報 告 人：孔新兵 教授

報告題目：Matrix Quantile Factor Model

報告時間：2023年7月18日（周二）上午9：30 

報告地點：靜遠樓1709學術報告廳

主辦單位：數學研究院、數學與統計學院、科學技術研究院

報告人簡介：

      孔新兵，南京審計大學統計與數據科學學院教授，主要研究興趣為高頻、高維數據統計推斷與機器學習。主持國家自然科學基金3項，參與重點項目1項。在統計學頂級期刊和計量經濟學頂級期刊發表論文22篇。獲第一屆統計科學技術進步獎等獎項。擔任RMTA和《應用概率統計》編委。

報告摘要：

      In this talk, I will introduce a matrix quantile factor model for matrix-valued data with a low-rank structure. We estimate the row and column factor spaces via minimizing the empirical check loss function over all panels.
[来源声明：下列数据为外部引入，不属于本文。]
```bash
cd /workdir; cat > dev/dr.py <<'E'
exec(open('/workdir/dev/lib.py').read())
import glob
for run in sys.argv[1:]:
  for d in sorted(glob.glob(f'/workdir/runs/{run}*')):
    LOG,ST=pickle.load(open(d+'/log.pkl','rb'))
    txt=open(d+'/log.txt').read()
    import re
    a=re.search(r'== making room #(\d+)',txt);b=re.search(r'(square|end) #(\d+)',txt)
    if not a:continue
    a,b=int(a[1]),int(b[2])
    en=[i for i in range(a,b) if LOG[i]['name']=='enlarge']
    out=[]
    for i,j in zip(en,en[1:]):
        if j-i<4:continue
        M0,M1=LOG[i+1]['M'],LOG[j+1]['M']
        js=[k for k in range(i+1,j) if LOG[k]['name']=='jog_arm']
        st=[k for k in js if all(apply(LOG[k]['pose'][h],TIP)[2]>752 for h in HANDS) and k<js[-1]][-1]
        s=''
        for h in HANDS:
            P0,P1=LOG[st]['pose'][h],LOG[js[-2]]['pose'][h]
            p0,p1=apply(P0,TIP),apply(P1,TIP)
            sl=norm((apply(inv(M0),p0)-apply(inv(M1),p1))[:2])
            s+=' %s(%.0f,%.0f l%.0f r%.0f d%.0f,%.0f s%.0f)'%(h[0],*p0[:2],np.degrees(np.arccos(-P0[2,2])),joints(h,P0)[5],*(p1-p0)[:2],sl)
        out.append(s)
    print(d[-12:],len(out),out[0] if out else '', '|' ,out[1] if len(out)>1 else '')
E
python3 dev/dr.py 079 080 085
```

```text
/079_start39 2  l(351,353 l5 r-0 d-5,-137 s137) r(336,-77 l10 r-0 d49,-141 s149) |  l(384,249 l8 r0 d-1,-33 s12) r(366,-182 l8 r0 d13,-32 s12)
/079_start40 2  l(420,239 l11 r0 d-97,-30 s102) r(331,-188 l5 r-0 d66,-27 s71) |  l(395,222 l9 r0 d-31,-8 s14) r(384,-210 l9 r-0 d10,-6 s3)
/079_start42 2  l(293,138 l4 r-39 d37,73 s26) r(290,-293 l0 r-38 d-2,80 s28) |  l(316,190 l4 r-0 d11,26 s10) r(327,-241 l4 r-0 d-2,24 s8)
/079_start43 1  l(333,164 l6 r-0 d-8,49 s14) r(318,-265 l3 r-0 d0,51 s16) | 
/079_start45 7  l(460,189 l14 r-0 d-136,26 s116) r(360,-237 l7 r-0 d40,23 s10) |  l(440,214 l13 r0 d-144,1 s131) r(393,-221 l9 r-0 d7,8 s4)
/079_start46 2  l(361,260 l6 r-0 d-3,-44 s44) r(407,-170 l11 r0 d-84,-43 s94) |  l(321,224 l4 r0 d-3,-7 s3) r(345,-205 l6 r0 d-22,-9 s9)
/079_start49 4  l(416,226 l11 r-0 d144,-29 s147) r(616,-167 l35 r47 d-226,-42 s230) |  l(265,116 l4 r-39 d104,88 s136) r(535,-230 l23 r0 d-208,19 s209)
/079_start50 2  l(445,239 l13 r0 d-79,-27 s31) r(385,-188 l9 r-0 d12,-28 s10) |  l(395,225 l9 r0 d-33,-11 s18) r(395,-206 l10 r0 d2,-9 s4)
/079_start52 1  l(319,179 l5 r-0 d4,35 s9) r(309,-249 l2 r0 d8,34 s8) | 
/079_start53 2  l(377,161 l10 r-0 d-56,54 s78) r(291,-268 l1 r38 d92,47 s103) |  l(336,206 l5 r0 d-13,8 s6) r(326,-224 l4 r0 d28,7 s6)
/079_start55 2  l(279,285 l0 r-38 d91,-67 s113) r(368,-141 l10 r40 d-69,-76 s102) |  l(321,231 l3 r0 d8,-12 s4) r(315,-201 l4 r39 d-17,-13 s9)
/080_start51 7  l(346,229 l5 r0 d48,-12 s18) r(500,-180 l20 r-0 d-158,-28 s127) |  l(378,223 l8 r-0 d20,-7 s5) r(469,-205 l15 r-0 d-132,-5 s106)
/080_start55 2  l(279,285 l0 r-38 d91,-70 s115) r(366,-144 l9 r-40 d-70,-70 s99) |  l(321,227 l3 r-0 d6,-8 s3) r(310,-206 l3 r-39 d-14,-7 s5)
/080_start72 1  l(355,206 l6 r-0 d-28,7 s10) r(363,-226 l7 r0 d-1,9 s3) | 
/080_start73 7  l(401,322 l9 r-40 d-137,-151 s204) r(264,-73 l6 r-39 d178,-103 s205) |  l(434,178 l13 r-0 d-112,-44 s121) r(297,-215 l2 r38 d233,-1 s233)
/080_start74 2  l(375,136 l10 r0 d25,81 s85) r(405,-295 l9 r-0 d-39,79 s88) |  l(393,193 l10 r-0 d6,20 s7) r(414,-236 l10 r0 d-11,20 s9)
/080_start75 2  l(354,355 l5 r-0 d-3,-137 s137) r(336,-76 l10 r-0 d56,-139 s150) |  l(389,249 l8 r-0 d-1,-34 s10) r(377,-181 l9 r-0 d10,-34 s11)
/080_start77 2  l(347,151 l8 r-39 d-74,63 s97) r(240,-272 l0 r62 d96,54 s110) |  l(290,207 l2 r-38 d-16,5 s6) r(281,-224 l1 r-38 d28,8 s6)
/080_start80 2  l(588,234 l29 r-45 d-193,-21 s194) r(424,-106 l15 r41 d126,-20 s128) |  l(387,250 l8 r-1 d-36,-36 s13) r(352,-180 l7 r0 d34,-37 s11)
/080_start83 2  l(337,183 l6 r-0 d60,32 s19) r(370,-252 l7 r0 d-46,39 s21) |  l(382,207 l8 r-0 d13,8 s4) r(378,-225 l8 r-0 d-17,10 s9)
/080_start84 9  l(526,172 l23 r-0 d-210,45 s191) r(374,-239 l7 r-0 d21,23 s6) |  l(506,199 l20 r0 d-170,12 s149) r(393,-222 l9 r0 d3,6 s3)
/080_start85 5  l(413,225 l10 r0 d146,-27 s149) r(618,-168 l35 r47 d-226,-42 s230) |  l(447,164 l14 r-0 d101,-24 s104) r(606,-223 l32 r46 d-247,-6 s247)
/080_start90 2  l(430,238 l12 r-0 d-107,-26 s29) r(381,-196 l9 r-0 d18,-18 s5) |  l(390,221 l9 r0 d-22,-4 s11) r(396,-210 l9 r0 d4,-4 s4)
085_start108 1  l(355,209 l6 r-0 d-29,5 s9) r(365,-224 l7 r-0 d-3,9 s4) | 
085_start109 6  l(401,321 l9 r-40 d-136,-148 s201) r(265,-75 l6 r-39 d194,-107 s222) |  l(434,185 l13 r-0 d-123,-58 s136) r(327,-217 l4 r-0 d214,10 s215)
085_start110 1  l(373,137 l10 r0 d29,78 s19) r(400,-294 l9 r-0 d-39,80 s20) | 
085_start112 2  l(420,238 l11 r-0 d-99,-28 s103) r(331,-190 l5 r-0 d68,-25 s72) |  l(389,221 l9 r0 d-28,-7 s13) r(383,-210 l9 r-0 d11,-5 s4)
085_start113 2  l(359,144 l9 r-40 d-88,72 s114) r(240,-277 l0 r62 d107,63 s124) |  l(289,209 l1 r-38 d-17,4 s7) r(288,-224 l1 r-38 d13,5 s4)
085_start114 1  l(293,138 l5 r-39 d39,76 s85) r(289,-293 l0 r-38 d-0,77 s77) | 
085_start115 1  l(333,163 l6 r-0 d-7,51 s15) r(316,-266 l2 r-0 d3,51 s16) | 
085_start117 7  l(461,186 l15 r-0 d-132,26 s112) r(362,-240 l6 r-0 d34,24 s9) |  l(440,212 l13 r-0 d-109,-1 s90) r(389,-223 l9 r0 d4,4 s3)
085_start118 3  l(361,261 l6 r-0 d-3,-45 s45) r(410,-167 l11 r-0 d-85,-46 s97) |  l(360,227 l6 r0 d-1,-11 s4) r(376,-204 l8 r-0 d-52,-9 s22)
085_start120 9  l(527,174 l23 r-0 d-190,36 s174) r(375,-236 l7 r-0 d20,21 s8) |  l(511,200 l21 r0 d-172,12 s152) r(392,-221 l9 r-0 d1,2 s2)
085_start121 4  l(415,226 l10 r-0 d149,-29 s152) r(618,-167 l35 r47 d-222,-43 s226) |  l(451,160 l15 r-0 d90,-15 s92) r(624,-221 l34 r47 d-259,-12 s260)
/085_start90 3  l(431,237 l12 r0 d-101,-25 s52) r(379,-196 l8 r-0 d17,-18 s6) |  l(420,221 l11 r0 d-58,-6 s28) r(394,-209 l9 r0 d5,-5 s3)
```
We show the estimates converge at rate $1/\min\{\sqrt{p_1p_2}, \sqrt{p_2T},$ $\sqrt{p_1T}\}$ in average Frobenius norm, where $p_1$, $p_2$ and $T$  are the row dimensionality, column dimensionality and length of the matrix sequence. This rate is faster than that of the quantile estimates via ``flattening the matrix model into a large vector model. Smoothed estimates are given and their central limit theorems are derived under some mild condition. We provide three consistent criteria to determine the pair of row and column factor numbers. Extensive simulation studies and an empirical study justify our theory.